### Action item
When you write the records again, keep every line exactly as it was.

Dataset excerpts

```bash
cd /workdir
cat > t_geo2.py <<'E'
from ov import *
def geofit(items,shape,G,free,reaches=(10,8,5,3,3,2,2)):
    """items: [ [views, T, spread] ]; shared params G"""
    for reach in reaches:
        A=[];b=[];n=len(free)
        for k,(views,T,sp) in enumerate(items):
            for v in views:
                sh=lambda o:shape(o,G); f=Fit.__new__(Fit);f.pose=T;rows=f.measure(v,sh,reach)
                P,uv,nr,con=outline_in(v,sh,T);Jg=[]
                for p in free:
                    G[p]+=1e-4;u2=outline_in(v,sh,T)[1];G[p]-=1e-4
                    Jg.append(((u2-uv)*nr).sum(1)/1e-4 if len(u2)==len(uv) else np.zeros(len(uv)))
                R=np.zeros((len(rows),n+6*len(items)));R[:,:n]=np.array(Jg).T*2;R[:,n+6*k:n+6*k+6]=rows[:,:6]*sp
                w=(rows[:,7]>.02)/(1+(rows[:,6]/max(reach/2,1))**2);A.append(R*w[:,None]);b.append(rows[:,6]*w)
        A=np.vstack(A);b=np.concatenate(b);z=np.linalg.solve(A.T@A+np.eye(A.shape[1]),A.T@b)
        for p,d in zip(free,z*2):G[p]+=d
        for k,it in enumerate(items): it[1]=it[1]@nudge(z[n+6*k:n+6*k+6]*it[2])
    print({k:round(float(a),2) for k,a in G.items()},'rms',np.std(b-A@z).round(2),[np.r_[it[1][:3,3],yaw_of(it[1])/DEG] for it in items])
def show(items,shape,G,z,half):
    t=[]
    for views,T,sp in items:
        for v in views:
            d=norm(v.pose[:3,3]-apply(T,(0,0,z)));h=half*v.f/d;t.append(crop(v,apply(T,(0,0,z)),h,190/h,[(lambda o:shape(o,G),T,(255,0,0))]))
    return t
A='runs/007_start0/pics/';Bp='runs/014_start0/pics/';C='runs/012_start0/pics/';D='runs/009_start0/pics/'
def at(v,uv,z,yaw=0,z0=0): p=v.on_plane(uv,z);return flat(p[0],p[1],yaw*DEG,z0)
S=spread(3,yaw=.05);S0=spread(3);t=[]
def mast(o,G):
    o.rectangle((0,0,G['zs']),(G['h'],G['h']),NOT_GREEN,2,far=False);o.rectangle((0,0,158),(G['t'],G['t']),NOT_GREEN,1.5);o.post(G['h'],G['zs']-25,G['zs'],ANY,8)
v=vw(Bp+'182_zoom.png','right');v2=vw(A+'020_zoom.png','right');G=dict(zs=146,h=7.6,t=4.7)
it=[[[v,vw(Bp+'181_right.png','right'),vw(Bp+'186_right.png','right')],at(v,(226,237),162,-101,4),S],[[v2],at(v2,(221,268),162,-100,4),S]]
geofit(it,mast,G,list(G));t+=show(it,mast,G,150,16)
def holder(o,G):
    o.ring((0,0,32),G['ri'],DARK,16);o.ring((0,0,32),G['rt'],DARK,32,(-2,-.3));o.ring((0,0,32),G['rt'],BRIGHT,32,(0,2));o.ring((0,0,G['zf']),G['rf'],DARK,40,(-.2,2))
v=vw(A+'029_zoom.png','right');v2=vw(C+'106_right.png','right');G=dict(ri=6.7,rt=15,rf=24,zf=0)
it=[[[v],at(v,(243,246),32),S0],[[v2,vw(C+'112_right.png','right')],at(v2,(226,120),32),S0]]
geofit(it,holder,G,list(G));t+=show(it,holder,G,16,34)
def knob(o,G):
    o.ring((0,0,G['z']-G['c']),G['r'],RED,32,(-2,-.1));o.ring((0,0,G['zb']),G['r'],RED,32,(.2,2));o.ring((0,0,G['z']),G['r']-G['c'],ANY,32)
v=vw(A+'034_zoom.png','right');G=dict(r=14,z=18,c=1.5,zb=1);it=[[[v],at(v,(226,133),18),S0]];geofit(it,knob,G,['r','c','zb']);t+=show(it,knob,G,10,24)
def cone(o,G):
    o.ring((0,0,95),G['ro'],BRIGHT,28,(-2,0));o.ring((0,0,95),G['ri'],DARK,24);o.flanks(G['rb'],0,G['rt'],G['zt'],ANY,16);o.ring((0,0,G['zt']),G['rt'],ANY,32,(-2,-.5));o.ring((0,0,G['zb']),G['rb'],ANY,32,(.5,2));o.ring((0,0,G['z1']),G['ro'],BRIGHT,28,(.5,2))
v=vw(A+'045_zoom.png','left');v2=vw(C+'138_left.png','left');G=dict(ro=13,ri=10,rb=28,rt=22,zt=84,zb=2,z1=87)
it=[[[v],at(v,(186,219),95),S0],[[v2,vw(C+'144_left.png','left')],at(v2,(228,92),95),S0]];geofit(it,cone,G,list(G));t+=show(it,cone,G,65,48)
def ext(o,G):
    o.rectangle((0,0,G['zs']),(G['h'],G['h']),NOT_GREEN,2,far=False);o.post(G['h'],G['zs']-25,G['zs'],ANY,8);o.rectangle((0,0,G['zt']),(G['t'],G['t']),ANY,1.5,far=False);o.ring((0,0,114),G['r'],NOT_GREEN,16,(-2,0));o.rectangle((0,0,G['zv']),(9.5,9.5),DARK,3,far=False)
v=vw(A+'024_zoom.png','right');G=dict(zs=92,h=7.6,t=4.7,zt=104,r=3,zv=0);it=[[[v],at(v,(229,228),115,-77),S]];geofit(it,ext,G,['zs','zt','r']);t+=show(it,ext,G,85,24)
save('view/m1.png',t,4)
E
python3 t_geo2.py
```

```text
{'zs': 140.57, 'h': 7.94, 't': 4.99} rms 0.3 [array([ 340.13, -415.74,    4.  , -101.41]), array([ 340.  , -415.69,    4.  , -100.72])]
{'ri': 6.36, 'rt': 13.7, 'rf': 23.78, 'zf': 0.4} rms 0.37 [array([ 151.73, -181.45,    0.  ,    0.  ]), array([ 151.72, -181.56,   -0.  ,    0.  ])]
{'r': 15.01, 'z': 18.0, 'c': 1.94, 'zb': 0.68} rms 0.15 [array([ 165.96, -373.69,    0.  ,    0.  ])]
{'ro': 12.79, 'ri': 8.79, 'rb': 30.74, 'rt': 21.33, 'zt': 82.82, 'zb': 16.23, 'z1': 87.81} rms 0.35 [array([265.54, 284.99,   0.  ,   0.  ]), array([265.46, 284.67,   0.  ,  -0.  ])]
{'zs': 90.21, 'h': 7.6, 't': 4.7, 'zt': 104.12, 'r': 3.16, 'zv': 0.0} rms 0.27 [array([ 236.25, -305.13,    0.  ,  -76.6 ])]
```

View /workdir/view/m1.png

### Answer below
```bash
cd /workdir
cat > t_geo2.py <<'E'
from ov import *
def geofit(items,shape,G,free,reaches=(10,8,5,3,3,2,2)):
    """items: [ [views, T, spread] ]; shared params G"""
    for reach in reaches:
        A=[];b=[];n=len(free)
        for k,(views,T,sp) in enumerate(items):
            for v in views:
                sh=lambda o:shape(o,G); f=Fit.__new__(Fit);f.pose=T;rows=f.measure(v,sh,reach)
                P,uv,nr,con=outline_in(v,sh,T);Jg=[]
                for p in free:
                    G[p]+=1e-4;u2=outline_in(v,sh,T)[1];G[p]-=1e-4
                    Jg.append(((u2-uv)*nr).sum(1)/1e-4 if len(u2)==len(uv) else np.zeros(len(uv)))
                R=np.zeros((len(rows),n+6*len(items)));R[:,:n]=np.array(Jg).T*2;R[:,n+6*k:n+6*k+6]=rows[:,:6]*sp
                w=(rows[:,7]>.02)/(1+(rows[:,6]/max(reach/2,1))**2);A.append(R*w[:,None]);b.append(rows[:,6]*w)
        A=np.vstack(A);b=np.concatenate(b);z=np.linalg.solve(A.T@A+np.eye(A.shape[1]),A.T@b)
        for p,d in zip(free,z*2):G[p]+=d
        for k,it in enumerate(items): it[1]=it[1]@nudge(z[n+6*k:n+6*k+6]*it[2])
    print({k:round(float(a),2) for k,a in G.items()},'rms',np.std(b-A@z).round(2),[np.r_[it[1][:3,3],yaw_of(it[1])/DEG] for it in items])
def show(items,shape,G,z,half):
    t=[]
    for views,T,sp in items:
        for v in views:
            d=norm(v.pose[:3,3]-apply(T,(0,0,z)));h=half*v.f/d;t.append(crop(v,apply(T,(0,0,z)),h,190/h,[(lambda o:shape(o,G),T,(255,0,0))]))
    return t
A='runs/007_start0/pics/';Bp='runs/014_start0/pics/';C='runs/012_start0/pics/';D='runs/009_start0/pics/'
def at(v,uv,z,yaw=0,z0=0): p=v.on_plane(uv,z);return flat(p[0],p[1],yaw*DEG,z0)
S=spread(3,yaw=.05);S0=spread(3);t=[]
def mast(o,G):
    o.rectangle((0,0,G['zs']),(G['h'],G['h']),NOT_GREEN,2,far=False);o.rectangle((0,0,158),(G['t'],G['t']),NOT_GREEN,1.5);o.post(G['h'],G['zs']-25,G['zs'],ANY,8)
v=vw(Bp+'182_zoom.png','right');v2=vw(A+'020_zoom.png','right');G=dict(zs=146,h=7.6,t=4.7)
it=[[[v,vw(Bp+'181_right.png','right'),vw(Bp+'186_right.png','right')],at(v,(226,237),162,-101,4),S],[[v2],at(v2,(221,268),162,-100,4),S]]
geofit(it,mast,G,list(G));t+=show(it,mast,G,150,16)
def holder(o,G):
    o.ring((0,0,32),G['ri'],DARK,16);o.ring((0,0,32),G['rt'],DARK,32,(-2,-.3));o.ring((0,0,32),G['rt'],BRIGHT,32,(0,2));o.ring((0,0,G['zf']),G['rf'],DARK,40,(-.2,2))
v=vw(A+'029_zoom.png','right');v2=vw(C+'106_right.png','right');G=dict(ri=6.7,rt=15,rf=24,zf=0)
it=[[[v],at(v,(243,246),32),S0],[[v2,vw(C+'112_right.png','right')],at(v2,(226,120),32),S0]]
geofit(it,holder,G,list(G));t+=show(it,holder,G,16,34)
def knob(o,G):
    o.ring((0,0,G['z']-G['c']),G['r'],RED,32,(-2,-.1));o.ring((0,0,G['zb']),G['r'],RED,32,(.2,2));o.ring((0,0,G['z']),G['r']-G['c'],ANY,32)
v=vw(A+'034_zoom.png','right');G=dict(r=14,z=18,c=1.5,zb=1);it=[[[v],at(v,(226,133),18),S0]];geofit(it,knob,G,['r','c','zb']);t+=show(it,knob,G,10,24)
def cone(o,G):
    o.ring((0,0,95),G['ro'],BRIGHT,28,(-2,0));o.ring((0,0,95),G['ri'],DARK,24);o.flanks(G['rb'],0,G['rt'],G['zt'],ANY,16);o.ring((0,0,G['zt']),G['rt'],ANY,32,(-2,-.5));o.ring((0,0,G['zb']),G['rb'],ANY,32,(.5,2));o.ring((0,0,G['z1']),G['ro'],BRIGHT,28,(.5,2))
v=vw(A+'045_zoom.png','left');v2=vw(C+'138_left.png','left');G=dict(ro=13,ri=10,rb=28,rt=22,zt=84,zb=2,z1=87)
it=[[[v],at(v,(186,219),95),S0],[[v2,vw(C+'144_left.png','left')],at(v2,(228,92),95),S0]];geofit(it,cone,G,list(G));t+=show(it,cone,G,65,48)
def ext(o,G):
    o.rectangle((0,0,G['zs']),(G['h'],G['h']),NOT_GREEN,2,far=False);o.post(G['h'],G['zs']-25,G['zs'],ANY,8);o.rectangle((0,0,G['zt']),(G['t'],G['t']),ANY,1.5,far=False);o.ring((0,0,114),G['r'],NOT_GREEN,16,(-2,0));o.rectangle((0,0,G['zv']),(9.5,9.5),DARK,3,far=False)
v=vw(A+'024_zoom.png','right');G=dict(zs=92,h=7.6,t=4.7,zt=104,r=3,zv=0);it=[[[v],at(v,(229,228),115,-77),S]];geofit(it,ext,G,['zs','zt','r']);t+=show(it,ext,G,85,24)
save('view/m1.png',t,4)
E
python3 t_geo2.py
```

```text
{'zs': 140.57, 'h': 7.94, 't': 4.99} rms 0.3 [array([ 340.13, -415.74,    4.  , -101.41]), array([ 340.  , -415.69,    4.  , -100.72])]
{'ri': 6.36, 'rt': 13.7, 'rf': 23.78, 'zf': 0.4} rms 0.37 [array([ 151.73, -181.45,    0.  ,    0.  ]), array([ 151.72, -181.56,   -0.  ,    0.  ])]
{'r': 15.01, 'z': 18.0, 'c': 1.94, 'zb': 0.68} rms 0.15 [array([ 165.96, -373.69,    0.  ,    0.  ])]
{'ro': 12.79, 'ri': 8.79, 'rb': 30.74, 'rt': 21.33, 'zt': 82.82, 'zb': 16.23, 'z1': 87.81} rms 0.35 [array([265.54, 284.99,   0.  ,   0.  ]), array([265.46, 284.67,   0.  ,  -0.  ])]
{'zs': 90.21, 'h': 7.6, 't': 4.7, 'zt': 104.12, 'r': 3.16, 'zv': 0.0} rms 0.27 [array([ 236.25, -305.13,    0.  ,  -76.6 ])]
```

View /workdir/view/m1.png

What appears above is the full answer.